A lapsed nerd comes home.

A little backstory: I consider myself a lapsed nerd. As a teen, I may have been edging toward full blown geekdom – you judge: I looked like Young Woody, I had anxiety about the nature of irrational numbers, and my prized possessions were stacks of Marvel comics (DC was verboten), an Estes rocket with a payload bay, and a huge fold-out schematic blueprint of the Starship Enterprise. But those days are long behind me, packed away in a box, moved twice and then chucked out with the Atari 2600 and the broken Boba Fett bobblehead. Sure, I've seen every episode of Star Trek:TNG several times, but I've never written a love poem in Klingon. I may have played Bioshock: Infinite twice (it's phenomenal) but I had to borrow a friend's PlayStation to run it. And I love pop culture, but I've never been in the hallowed halls of Comic-Con. Til now.

I'm in San Diego to participate on a panel for the CBS show Extant, which stars the divine Halle Berry (she was Storm in the X-Men series, so she's beloved at Comic-Con) and which I executive produce. The show takes place in a near future populated with life-like robots, half-human/half-alien hybrids… hmmm, I know that sounds high on the nerd-o-meter, but I've written plenty of TV shows and movies that have no sci-fi elements at all, I swear.

Just before the panel starts, I'm introduced to William Shatner. William. Shatner. The headwaters of the River Nerd. Zeus: Greece as Shatner: Sci-Fi. Were I still a nerd, this would be overwhelming and blow out most of my synapses. Fortunately, those days are long behind me, so I keep cool and have a nice chat with Mr. Shatner about three wheeled motorcycles.

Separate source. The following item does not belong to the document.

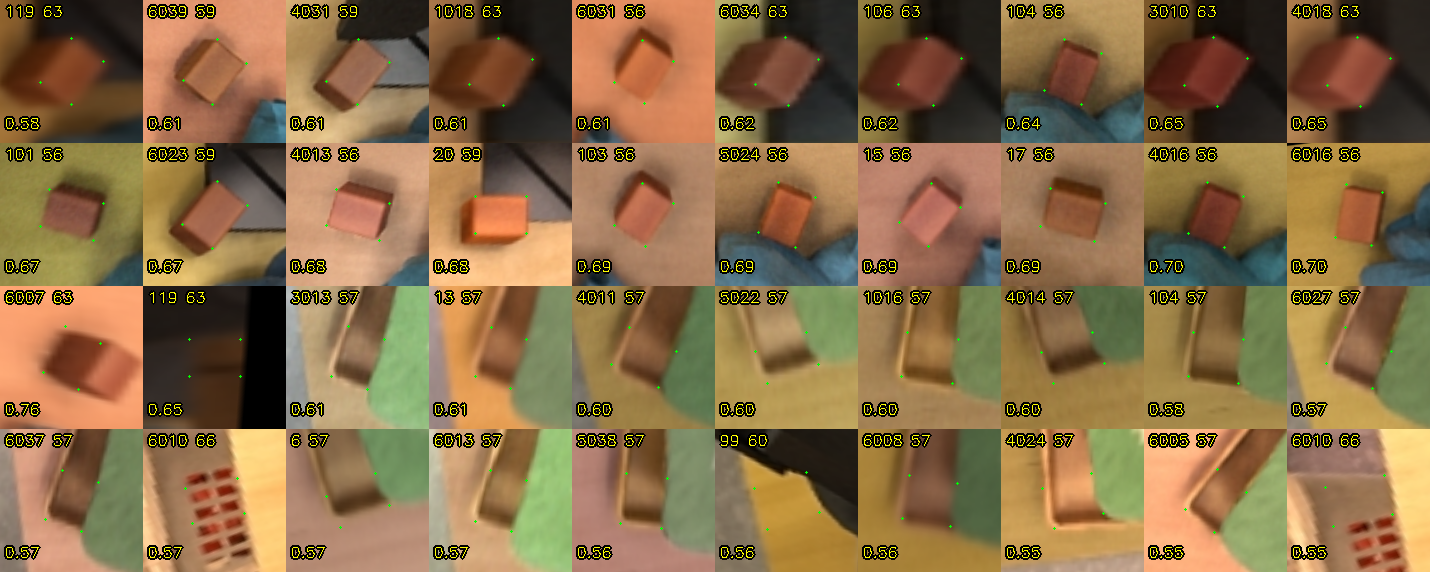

The half hour panel is fun…if your idea of fun is talking to a room of 4,000 strangers. We're lucky to have The Nerdist's Chris Hardwick moderate – he energizes the whole room with intelligence and a light touch. Halle and co-star Jeffrey Dean Morgan are hilarious and charming; I am coherent, which is good enough.

After the panel ends, I put on my comfortable walking shoes and hit the packed convention floor, armed with nothing but my wits and a plastic light saber to ward off any Tusken raiders I might encounter. Within seconds, I'm wading into a sea of pop culture, the faithful dressed as everything from cute Minecraft characters to that psychotic dude with a mohawk from Mad Max. Along with all the entertainment properties that have a presence here, there is stuff for sale as far as you can see: comic books, video games, new toys, old toys, new toys designed to look like old toys, memorabilia, posters, and every form of art imaginable.

On my left: Wolverine and a guy in a T-shirt that says "Binary: it's as easy as 1, 10, 11" passionately discuss who is the real Darth Vader – James Earl Jones (the voice) or David Prowse (the man in the black helmet). On my right: Gamora from Guardians of the Galaxy, green from head to toe, shares a Diet Coke with Batman as they eyeball a talking Yoda doll that waves a light saber and dispenses grammatically challenged wisdom. And zombies…man, the place is crawling with the undead in various levels of decay.

But here's the surprise: there are also tons and tons of people just enjoying the vibe – a father and a tween daughter scanning vintage Star Wars paraphernalia, a couple in matching Spock T-shirts strolling along holding hands, folks from every walk of life coming together to celebrate a different way of looking at the world, a safe place with no cynicism, no judgment. An oasis where you can let your freak flag fly.

And then, unexpectedly, it all starts welling up from deep in the memory hole – that gawky 13-year-old who was looking to make sense of the universe and found escape in Asimov and Dick and Roddenberry, in Close Encounters and Westworld and Andromeda Strain. I try to close the hatch, but it's too late – a flood of images materialize…things I haven't thought of in forever…trading Wacky Packs, and watching Star Trek re-runs in the den with my father, and my first true love: Lindsay Wagner in The Bionic Woman.

I make my way past a vintage comic book vendor and now my pulse is really running – stacks of '70s Marvel comics, the greats that fired my imagination as a kid – Fantastic Four, X-Men, Spidey, all my old friends, right where I'd left them 35 years ago. I realize now: I may, just possibly, have been in denial, a denial that goes back to my hello with Shatner two hours ago…or maybe it goes back all the way to the '70s.

Yes, the whole thing is loud, sardine packed, and commercialized…but I love it. I'm struck by a sense of belonging, like encountering dear old friends I haven't seen in a long time, friends I've carried around in my heart all these years but never called on the phone.

I must now admit the secret truth – I actually have seen some TNG episodes 10 times or more. I think Watchmen is one of the most profound books of our time. I fracking loved Battlestar Galactica. And my synapses have yet to recover from meeting Shatner. The warmth of epiphany washes over me and cannot be denied: I'm with my peeps. I'm home. Time to brush up on my Klingon and get to work on a love poem.